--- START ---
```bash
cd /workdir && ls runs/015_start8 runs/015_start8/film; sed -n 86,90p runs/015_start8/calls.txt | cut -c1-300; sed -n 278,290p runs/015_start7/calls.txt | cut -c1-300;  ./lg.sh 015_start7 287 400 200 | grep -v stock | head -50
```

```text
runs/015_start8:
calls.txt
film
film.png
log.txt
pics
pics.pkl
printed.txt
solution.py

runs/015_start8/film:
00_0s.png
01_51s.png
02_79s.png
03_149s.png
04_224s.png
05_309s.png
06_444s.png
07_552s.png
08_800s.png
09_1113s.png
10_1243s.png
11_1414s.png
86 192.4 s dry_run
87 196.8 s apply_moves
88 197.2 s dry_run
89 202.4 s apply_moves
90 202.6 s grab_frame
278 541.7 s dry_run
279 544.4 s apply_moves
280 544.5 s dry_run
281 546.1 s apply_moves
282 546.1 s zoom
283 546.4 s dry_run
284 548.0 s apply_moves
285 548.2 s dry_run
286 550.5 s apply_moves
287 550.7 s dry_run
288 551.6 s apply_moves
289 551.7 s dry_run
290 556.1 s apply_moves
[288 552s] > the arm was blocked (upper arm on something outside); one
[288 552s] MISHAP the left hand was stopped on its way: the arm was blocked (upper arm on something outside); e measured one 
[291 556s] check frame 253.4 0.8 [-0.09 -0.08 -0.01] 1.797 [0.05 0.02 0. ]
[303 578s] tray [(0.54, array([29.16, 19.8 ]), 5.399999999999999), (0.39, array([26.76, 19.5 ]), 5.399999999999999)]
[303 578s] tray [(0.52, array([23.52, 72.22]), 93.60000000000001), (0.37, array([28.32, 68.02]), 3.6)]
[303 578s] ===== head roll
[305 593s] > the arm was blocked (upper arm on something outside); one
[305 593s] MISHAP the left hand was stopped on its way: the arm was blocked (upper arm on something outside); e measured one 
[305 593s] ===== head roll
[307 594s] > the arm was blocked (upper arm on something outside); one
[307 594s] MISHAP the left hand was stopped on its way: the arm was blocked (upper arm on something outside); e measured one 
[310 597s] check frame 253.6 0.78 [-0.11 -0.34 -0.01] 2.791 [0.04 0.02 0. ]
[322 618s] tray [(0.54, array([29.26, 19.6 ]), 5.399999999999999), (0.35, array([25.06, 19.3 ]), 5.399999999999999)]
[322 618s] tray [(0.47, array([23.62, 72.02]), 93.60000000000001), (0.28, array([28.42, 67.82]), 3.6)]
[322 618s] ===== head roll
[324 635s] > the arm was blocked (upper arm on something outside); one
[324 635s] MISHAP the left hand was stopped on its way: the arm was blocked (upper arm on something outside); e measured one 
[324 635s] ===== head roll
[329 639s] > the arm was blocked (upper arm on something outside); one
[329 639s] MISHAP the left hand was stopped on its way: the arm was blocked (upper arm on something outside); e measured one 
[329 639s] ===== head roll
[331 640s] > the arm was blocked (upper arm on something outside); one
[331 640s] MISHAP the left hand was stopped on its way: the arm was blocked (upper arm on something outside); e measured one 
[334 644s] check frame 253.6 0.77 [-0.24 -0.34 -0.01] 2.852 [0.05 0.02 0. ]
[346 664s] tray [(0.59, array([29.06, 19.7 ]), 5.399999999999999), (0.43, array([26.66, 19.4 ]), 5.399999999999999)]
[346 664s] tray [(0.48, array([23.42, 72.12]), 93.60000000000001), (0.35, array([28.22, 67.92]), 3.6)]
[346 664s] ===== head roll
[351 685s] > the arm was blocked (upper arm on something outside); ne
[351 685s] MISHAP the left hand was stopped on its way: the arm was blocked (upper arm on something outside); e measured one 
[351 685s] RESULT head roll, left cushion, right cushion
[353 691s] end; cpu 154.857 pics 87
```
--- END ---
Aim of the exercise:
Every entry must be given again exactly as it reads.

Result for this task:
```bash
cd /workdir && ls runs/015_start8 runs/015_start8/film; sed -n 86,90p runs/015_start8/calls.txt | cut -c1-300; sed -n 278,290p runs/015_start7/calls.txt | cut -c1-300;  ./lg.sh 015_start7 287 400 200 | grep -v stock | head -50
```

```text
runs/015_start8:
calls.txt
film
film.png
log.txt
pics
pics.pkl
printed.txt
solution.py

runs/015_start8/film:
00_0s.png
01_51s.png
02_79s.png
03_149s.png
04_224s.png
05_309s.png
06_444s.png
07_552s.png
08_800s.png
09_1113s.png
10_1243s.png
11_1414s.png
86 192.4 s dry_run
87 196.8 s apply_moves
88 197.2 s dry_run
89 202.4 s apply_moves
90 202.6 s grab_frame
278 541.7 s dry_run
279 544.4 s apply_moves
280 544.5 s dry_run
281 546.1 s apply_moves
282 546.1 s zoom
283 546.4 s dry_run
284 548.0 s apply_moves
285 548.2 s dry_run
286 550.5 s apply_moves
287 550.7 s dry_run
288 551.6 s apply_moves
289 551.7 s dry_run
290 556.1 s apply_moves
[288 552s] > the arm was blocked (upper arm on something outside); one
[288 552s] MISHAP the left hand was stopped on its way: the arm was blocked (upper arm on something outside); e measured one 
[291 556s] check frame 253.4 0.8 [-0.09 -0.08 -0.01] 1.797 [0.05 0.02 0. ]
[303 578s] tray [(0.54, array([29.16, 19.8 ]), 5.399999999999999), (0.39, array([26.76, 19.5 ]), 5.399999999999999)]
[303 578s] tray [(0.52, array([23.52, 72.22]), 93.60000000000001), (0.37, array([28.32, 68.02]), 3.6)]
[303 578s] ===== head roll
[305 593s] > the arm was blocked (upper arm on something outside); one
[305 593s] MISHAP the left hand was stopped on its way: the arm was blocked (upper arm on something outside); e measured one 
[305 593s] ===== head roll
[307 594s] > the arm was blocked (upper arm on something outside); one
[307 594s] MISHAP the left hand was stopped on its way: the arm was blocked (upper arm on something outside); e measured one 
[310 597s] check frame 253.6 0.78 [-0.11 -0.34 -0.01] 2.791 [0.04 0.02 0. ]
[322 618s] tray [(0.54, array([29.26, 19.6 ]), 5.399999999999999), (0.35, array([25.06, 19.3 ]), 5.399999999999999)]
[322 618s] tray [(0.47, array([23.62, 72.02]), 93.60000000000001), (0.28, array([28.42, 67.82]), 3.6)]
[322 618s] ===== head roll
[324 635s] > the arm was blocked (upper arm on something outside); one
[324 635s] MISHAP the left hand was stopped on its way: the arm was blocked (upper arm on something outside); e measured one 
[324 635s] ===== head roll
[329 639s] > the arm was blocked (upper arm on something outside); one
[329 639s] MISHAP the left hand was stopped on its way: the arm was blocked (upper arm on something outside); e measured one 
[329 639s] ===== head roll
[331 640s] > the arm was blocked (upper arm on something outside); one
[331 640s] MISHAP the left hand was stopped on its way: the arm was blocked (upper arm on something outside); e measured one 
[334 644s] check frame 253.6 0.77 [-0.24 -0.34 -0.01] 2.852 [0.05 0.02 0. ]
[346 664s] tray [(0.59, array([29.06, 19.7 ]), 5.399999999999999), (0.43, array([26.66, 19.4 ]), 5.399999999999999)]
[346 664s] tray [(0.48, array([23.42, 72.12]), 93.60000000000001), (0.35, array([28.22, 67.92]), 3.6)]
[346 664s] ===== head roll
[351 685s] > the arm was blocked (upper arm on something outside); ne
[351 685s] MISHAP the left hand was stopped on its way: the arm was blocked (upper arm on something outside); e measured one 
[351 685s] RESULT head roll, left cushion, right cushion
[353 691s] end; cpu 154.857 pics 87
```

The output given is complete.